Según la investigación del CSIC, la decoración expresa la capacidad física del ejemplar.

El milano negro decora su nido para mostrar su fuerza

.

Foto: CSIC

Foto: CSIC

A falta del lenguaje verbal, la mayoría de los animales buscan otras formas de comunicación a través del lenguaje corporal y sonoro. Una investigación pionera del Consejo Superior de Investigaciones Científicas (CSIC) demuestra que el milano negro (Milvus migrans) utiliza desechos plásticos para advertir a otras aves sobre sus capacidades de lucha, la calidad de su territorio y su propensión al conflicto físico a modo se señal de prohibido el paso.

De esta forma, los propietarios evitan la intrusión de otros milanos más jóvenes, que buscan robar comida o apropiarse de la zona. El trabajo, que publicado en la revista Science, es el primero en constatar el uso de señales externas al cuerpo de un animal en un contexto no sexual.

La investigación se ha llevado a cabo mediante el seguimiento de esta especie en más de 150 de sus nidos localizados en el Parque Nacional de Doñana (Huelva). Los resultados demuestran que un mayor uso de decoración está relacionado con la mayor calidad del ejemplar propietario del nido.

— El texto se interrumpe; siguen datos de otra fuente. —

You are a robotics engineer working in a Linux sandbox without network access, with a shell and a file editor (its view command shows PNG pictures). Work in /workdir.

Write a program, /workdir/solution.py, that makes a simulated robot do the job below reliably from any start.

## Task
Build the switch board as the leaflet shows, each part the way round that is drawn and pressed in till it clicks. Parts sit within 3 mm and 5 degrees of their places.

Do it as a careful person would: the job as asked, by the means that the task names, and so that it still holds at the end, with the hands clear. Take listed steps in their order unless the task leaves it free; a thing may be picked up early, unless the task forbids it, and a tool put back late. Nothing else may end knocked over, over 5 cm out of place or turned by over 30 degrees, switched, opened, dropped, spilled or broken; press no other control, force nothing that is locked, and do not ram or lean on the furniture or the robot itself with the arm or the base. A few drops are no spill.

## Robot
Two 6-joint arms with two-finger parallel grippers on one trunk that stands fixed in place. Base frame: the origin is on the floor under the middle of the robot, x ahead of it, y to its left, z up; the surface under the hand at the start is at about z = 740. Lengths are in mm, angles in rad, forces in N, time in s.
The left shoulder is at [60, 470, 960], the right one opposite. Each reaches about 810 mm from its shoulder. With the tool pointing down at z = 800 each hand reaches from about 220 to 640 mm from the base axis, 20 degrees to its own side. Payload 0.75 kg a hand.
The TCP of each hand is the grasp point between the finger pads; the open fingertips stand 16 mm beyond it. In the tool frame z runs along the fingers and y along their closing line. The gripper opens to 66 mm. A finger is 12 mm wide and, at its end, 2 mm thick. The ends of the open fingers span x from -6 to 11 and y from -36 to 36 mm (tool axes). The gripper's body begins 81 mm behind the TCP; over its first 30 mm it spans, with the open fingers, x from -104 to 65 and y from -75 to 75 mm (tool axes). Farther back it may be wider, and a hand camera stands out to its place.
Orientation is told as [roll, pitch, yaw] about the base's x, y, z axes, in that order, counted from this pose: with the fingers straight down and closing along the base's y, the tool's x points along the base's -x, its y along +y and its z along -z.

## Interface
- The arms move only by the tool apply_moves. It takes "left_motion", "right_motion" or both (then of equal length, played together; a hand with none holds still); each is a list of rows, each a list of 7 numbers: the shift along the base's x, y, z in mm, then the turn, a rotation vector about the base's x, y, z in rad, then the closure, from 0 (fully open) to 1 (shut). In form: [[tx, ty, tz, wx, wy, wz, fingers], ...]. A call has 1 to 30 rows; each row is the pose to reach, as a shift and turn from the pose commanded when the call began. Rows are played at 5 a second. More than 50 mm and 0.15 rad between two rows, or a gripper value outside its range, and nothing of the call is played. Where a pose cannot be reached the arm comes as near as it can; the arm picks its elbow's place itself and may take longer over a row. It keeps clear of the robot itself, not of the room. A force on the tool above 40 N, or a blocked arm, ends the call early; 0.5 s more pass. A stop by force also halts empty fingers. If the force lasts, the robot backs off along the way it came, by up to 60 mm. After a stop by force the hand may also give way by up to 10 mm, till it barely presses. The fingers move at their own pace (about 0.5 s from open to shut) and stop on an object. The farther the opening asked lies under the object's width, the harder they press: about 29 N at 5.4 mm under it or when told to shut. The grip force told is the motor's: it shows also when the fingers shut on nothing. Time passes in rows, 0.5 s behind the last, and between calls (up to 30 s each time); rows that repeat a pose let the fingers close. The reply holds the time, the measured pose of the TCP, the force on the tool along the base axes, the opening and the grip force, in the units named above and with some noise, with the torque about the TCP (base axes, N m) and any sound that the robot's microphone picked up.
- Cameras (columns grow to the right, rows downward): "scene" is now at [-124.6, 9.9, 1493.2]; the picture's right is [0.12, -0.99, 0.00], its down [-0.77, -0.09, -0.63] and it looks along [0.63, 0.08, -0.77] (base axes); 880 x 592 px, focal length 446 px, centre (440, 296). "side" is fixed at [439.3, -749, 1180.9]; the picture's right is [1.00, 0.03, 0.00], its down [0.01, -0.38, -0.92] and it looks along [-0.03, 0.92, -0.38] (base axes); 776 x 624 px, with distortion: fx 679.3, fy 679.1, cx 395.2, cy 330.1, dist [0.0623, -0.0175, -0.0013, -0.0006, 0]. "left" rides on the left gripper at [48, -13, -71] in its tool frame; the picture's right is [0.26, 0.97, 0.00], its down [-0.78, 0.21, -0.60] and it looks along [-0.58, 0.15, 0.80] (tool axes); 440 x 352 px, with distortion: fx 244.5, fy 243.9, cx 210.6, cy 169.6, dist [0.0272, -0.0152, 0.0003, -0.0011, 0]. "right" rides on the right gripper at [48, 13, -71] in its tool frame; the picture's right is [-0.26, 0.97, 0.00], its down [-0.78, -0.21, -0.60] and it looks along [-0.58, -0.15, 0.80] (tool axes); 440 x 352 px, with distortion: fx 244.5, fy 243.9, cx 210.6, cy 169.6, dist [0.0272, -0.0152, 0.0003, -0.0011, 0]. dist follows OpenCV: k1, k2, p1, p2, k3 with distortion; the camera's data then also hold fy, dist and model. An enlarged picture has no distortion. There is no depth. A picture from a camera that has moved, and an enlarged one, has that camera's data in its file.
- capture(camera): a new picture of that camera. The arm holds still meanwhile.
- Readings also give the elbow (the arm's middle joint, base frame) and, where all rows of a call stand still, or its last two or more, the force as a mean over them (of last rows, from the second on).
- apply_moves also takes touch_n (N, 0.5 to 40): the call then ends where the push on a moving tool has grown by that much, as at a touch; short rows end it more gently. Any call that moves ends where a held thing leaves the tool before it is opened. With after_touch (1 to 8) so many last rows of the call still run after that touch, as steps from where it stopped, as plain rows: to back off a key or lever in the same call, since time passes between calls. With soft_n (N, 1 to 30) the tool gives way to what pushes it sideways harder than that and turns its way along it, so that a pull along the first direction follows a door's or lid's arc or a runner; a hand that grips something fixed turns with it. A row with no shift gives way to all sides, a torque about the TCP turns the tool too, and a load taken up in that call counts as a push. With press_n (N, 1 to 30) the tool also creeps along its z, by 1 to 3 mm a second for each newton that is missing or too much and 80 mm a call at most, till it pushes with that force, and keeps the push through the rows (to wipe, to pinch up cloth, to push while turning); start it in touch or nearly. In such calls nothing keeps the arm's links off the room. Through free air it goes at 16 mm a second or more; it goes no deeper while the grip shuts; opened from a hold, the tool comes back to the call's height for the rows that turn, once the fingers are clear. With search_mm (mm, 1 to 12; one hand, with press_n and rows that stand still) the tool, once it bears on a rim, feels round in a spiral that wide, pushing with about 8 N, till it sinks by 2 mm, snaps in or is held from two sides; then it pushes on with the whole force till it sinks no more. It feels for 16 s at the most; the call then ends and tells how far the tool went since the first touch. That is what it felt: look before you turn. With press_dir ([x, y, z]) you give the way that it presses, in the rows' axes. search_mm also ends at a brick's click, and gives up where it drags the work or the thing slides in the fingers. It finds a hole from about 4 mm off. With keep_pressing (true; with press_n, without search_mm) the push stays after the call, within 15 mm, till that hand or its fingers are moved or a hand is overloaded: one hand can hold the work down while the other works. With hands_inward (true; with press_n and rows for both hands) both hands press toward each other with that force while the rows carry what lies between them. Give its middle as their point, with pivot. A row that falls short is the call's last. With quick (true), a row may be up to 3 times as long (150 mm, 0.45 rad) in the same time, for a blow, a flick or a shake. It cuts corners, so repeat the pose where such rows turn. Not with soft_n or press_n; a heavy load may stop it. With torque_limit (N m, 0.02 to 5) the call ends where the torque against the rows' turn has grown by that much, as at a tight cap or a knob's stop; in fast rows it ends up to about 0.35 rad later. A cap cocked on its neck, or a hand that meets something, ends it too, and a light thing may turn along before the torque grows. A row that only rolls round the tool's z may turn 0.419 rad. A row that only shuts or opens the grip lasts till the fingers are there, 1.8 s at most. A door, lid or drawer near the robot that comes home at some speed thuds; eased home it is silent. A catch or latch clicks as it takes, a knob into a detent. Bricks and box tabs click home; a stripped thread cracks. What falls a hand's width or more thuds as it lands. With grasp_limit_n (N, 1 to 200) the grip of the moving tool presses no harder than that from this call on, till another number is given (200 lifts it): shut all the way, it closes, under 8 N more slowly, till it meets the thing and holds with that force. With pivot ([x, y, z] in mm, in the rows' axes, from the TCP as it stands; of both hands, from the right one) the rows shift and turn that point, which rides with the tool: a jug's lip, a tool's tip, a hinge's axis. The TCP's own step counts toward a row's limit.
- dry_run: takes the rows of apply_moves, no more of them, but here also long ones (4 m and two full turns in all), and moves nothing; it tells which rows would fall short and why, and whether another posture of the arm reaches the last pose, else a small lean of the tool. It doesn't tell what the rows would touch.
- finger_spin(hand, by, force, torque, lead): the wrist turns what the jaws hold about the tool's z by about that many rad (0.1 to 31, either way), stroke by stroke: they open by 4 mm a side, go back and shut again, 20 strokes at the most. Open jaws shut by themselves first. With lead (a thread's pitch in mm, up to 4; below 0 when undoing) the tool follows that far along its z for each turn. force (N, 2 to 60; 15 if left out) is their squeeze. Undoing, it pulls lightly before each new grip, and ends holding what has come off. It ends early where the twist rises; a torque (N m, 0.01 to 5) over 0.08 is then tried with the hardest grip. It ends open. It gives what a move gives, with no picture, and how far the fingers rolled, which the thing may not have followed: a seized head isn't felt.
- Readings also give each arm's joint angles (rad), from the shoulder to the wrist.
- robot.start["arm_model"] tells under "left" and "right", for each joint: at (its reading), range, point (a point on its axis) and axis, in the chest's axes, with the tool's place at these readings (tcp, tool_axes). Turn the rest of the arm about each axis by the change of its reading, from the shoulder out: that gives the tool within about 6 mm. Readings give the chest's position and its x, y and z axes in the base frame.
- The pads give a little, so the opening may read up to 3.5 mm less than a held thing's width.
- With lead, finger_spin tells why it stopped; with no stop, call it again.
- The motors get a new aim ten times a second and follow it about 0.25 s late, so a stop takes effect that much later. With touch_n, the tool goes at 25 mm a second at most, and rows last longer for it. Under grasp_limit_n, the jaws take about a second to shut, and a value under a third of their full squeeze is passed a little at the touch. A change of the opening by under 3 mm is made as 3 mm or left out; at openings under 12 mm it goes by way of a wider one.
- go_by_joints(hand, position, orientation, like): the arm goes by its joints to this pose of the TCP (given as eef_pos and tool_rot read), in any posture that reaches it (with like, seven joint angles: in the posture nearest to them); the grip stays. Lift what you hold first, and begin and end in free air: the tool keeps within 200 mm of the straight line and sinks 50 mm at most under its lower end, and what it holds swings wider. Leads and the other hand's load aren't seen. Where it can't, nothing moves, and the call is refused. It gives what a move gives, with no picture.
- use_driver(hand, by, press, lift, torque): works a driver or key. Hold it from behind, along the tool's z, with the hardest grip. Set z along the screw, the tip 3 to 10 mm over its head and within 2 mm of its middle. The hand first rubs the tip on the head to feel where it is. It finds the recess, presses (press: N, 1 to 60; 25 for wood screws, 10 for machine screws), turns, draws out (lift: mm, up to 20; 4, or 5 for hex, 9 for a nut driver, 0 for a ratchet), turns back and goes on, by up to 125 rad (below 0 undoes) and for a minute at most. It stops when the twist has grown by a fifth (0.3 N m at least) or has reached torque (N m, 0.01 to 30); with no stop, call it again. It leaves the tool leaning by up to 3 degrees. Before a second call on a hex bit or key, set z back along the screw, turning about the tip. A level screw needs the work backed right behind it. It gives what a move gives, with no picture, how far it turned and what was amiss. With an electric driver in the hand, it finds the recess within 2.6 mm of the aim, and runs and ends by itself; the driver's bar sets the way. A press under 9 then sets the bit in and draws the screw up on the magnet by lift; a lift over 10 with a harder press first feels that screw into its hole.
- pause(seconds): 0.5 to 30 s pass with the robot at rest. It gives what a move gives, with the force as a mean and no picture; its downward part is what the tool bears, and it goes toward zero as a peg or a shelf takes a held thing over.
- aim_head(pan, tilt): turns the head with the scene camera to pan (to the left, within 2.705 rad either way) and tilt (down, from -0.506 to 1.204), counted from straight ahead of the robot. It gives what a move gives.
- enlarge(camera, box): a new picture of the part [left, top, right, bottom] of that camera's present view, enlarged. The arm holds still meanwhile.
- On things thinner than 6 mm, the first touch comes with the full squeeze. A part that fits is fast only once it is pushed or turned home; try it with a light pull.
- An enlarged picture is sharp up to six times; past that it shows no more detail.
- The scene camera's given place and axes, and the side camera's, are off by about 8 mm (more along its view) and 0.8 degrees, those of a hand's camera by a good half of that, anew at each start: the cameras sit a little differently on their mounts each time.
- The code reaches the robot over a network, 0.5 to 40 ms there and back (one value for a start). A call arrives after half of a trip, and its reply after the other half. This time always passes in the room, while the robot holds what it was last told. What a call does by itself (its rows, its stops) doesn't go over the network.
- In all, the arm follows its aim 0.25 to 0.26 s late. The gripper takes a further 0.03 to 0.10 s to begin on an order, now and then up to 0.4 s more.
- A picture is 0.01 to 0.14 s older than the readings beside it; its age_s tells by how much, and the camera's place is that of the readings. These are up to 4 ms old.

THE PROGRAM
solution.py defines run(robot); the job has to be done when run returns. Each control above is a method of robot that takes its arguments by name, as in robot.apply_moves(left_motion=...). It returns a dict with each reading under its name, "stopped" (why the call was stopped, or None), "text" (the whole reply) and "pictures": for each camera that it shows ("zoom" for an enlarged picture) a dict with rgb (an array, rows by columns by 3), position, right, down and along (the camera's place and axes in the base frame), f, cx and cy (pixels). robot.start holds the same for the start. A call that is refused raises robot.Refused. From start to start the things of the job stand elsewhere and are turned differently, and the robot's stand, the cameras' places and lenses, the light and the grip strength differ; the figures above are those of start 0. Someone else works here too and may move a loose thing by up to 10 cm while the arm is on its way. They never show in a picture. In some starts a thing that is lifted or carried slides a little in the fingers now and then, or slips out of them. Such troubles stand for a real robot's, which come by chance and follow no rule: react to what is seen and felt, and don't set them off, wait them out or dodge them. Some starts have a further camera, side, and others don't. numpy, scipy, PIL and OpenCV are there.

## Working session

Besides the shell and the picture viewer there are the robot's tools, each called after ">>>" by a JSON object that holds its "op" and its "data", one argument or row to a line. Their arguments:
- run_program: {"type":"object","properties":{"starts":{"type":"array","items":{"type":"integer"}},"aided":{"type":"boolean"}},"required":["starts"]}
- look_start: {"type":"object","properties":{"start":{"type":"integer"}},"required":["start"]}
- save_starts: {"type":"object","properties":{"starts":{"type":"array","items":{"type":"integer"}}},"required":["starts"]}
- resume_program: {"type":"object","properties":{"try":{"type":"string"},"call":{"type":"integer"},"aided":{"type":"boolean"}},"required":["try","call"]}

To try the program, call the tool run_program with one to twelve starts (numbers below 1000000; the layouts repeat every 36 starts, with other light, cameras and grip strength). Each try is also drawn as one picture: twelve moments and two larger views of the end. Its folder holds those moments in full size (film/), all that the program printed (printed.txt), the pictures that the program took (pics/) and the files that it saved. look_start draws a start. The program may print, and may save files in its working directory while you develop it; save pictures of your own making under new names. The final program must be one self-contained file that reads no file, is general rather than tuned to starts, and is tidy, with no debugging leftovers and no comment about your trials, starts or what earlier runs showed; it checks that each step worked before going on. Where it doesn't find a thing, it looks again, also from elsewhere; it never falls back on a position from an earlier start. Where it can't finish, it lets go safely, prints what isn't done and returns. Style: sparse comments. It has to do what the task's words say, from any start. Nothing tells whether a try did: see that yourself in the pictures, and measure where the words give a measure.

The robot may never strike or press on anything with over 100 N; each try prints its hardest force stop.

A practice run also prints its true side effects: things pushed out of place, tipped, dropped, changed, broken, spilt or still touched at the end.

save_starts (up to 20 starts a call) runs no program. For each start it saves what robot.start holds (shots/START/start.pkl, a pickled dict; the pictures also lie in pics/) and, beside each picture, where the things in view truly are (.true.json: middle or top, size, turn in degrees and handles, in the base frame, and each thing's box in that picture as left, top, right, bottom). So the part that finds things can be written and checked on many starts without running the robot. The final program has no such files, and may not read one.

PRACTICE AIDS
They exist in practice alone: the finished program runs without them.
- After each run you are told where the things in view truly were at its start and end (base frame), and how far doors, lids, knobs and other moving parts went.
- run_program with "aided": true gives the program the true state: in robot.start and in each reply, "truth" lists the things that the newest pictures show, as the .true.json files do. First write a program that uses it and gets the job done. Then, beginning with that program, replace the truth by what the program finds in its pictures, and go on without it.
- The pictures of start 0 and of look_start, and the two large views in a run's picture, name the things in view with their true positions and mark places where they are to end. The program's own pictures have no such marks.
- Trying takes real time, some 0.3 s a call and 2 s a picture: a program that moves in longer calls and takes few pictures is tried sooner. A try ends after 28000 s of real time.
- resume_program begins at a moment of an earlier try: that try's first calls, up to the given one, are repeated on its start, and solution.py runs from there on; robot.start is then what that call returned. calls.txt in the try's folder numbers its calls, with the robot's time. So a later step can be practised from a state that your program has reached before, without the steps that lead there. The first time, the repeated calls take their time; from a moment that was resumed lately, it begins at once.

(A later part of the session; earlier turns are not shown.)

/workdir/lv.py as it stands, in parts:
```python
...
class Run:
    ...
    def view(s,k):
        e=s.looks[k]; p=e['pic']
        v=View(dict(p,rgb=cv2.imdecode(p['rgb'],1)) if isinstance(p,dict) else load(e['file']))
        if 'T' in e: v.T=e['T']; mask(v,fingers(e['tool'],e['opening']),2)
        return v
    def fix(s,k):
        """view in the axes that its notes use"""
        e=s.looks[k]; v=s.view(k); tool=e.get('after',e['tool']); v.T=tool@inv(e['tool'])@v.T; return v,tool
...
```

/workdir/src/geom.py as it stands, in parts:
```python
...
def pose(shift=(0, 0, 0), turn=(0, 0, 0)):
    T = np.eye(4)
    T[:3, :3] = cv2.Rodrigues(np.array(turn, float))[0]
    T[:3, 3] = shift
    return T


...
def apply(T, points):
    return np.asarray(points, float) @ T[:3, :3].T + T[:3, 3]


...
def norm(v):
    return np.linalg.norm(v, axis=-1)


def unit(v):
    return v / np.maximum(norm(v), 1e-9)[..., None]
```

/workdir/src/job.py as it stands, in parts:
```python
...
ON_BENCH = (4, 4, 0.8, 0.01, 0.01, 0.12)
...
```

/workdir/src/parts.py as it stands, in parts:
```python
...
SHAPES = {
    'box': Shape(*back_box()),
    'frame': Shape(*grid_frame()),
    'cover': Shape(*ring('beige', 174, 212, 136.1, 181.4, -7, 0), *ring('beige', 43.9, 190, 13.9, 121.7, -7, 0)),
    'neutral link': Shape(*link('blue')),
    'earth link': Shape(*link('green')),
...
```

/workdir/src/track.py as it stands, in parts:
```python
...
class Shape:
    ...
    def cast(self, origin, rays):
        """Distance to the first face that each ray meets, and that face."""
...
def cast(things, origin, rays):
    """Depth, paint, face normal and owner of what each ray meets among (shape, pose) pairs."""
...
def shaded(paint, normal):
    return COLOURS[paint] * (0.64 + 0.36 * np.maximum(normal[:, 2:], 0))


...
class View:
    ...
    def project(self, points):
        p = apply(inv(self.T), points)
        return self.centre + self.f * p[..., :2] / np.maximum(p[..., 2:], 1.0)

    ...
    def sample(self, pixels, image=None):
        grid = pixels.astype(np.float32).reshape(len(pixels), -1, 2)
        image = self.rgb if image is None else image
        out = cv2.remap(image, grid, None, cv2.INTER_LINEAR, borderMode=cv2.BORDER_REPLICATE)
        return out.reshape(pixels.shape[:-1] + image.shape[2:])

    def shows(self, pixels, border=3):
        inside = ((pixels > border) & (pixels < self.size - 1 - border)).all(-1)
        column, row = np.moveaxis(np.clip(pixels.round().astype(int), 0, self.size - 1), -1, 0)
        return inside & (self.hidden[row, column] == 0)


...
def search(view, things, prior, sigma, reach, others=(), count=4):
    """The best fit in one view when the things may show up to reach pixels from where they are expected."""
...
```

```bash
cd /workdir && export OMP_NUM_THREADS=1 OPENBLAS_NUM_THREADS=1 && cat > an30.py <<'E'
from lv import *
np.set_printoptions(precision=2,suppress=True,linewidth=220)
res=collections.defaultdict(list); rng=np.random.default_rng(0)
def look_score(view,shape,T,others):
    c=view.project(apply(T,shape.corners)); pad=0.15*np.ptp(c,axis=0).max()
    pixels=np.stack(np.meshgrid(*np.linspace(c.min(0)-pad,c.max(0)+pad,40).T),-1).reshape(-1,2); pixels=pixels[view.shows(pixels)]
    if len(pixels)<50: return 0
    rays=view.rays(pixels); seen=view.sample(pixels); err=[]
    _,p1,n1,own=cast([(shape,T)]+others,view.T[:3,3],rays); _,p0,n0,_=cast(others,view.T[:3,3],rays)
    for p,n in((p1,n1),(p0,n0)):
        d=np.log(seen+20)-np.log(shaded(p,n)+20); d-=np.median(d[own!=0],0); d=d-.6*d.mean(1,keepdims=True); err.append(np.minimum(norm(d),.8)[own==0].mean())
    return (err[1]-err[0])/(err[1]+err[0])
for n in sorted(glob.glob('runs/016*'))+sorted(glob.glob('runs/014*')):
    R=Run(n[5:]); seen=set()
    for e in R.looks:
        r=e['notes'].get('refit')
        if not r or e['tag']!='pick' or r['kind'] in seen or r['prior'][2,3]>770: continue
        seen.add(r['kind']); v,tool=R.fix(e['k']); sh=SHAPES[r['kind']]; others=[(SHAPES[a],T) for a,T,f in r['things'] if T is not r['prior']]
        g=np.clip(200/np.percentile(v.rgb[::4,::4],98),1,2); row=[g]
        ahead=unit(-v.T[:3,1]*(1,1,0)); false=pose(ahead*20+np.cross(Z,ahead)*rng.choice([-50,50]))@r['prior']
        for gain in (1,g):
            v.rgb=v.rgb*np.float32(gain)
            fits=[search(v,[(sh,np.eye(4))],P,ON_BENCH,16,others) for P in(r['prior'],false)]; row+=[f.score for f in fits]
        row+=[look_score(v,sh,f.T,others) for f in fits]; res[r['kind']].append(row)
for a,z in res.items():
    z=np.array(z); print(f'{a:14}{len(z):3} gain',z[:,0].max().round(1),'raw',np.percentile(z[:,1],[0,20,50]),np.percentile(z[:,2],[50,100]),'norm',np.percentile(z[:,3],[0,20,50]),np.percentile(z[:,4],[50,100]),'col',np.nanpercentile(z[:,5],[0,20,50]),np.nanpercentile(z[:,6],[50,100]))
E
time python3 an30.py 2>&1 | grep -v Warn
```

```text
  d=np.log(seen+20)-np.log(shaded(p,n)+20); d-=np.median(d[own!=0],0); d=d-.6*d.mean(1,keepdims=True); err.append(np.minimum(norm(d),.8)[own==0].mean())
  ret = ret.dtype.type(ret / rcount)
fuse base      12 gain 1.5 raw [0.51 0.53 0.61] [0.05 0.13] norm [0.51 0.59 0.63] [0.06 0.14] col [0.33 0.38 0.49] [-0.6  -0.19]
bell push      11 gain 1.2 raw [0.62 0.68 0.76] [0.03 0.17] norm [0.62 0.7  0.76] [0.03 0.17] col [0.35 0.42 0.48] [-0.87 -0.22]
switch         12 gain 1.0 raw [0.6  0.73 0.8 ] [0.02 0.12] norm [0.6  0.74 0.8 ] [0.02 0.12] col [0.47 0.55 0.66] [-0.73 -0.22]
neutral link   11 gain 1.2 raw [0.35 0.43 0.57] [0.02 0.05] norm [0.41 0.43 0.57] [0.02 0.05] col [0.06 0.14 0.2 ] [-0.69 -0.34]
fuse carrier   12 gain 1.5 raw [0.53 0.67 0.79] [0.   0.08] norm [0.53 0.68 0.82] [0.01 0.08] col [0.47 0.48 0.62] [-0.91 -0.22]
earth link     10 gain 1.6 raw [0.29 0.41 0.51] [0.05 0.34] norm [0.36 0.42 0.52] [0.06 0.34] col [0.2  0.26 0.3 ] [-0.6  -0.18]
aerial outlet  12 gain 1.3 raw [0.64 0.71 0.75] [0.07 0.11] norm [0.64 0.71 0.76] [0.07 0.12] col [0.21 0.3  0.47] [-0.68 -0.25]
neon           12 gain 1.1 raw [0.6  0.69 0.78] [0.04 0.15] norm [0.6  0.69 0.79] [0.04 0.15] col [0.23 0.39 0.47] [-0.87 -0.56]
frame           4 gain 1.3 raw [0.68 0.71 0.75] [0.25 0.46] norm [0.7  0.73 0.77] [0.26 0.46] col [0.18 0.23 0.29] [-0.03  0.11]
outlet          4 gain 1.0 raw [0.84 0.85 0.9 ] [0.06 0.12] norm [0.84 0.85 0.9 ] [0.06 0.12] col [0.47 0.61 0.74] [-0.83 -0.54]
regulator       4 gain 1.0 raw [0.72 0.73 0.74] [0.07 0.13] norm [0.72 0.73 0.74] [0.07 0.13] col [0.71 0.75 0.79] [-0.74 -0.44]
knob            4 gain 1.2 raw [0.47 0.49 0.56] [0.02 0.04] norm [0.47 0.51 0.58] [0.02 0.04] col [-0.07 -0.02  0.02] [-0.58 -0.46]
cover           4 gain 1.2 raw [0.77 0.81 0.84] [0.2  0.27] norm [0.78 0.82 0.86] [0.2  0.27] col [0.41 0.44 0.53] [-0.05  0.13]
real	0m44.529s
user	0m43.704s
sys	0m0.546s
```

El uso de los residuos decorativos asciende desde el nacimiento del ave hasta alcanzar este máximo, a partir del cual comienza a disminuir paulatinamente. Las aves que más desechos utilizan se encuentran entre los 10 años y los 12 años, con un nivel de decoración del 50%. En esta franja de edad, el milano negro “alcanza su máximo éxito reproductor” y su mayor capacidad de defensa frente a ataques, explica uno de los responsables de la investigación, el biólogo del CSIC Julio Blas.

Foto: CSIC

Foto: CSIC

Este comportamiento podría compararse con “los códigos de color usados en los cinturones en artes marciales”, que también varían en función de las capacidades del individuo, afirma Blas. “El portador de un cinturón blanco no intentaría enfrentarse a uno negro, ambos se benefician del uso de estos códigos ya que el buen luchador no pierde su tiempo y el inexperto no sufre lesiones”, añade. Los investigadores han comprobado que los nidos más decorados sufren menos ataques invasivos, lo que confirma que el significado prohibitivo de la señal es aceptado por toda la comunidad.

.

Un examen de nivel

Para demostrar que el milano decora su nido en función de sus habilidades para luchar y no de la disponibilidad del material, el equipo aumentó la decoración de un conjunto de nidos de forma artificial. Los ejemplares más cercanos a su plenitud física mantuvieron la decoración, mientras que los de mayor y menor edad se deshicieron de ella.

Foto: CSIC

Foto: CSIC

Además, el nivel de ataques que sufrieron los individuos que no rechazaron los residuos se duplicó. Según Blas, este fenómeno se debe a que el resto de la comunidad comprueba la capacidad física del individuo cuando este cambia su señal. Así, “evitan que un milano débil se aproveche de esta señalización y se haga pasar por un ejemplar fuerte, ya que el coste fisiológico de hacer uso de decoración en el nido es muy bajo”, aclara. Por ello, los ejemplares de mayor y menor edad no se arriesgan a pasar por esa prueba, por lo que rechazan la decoración.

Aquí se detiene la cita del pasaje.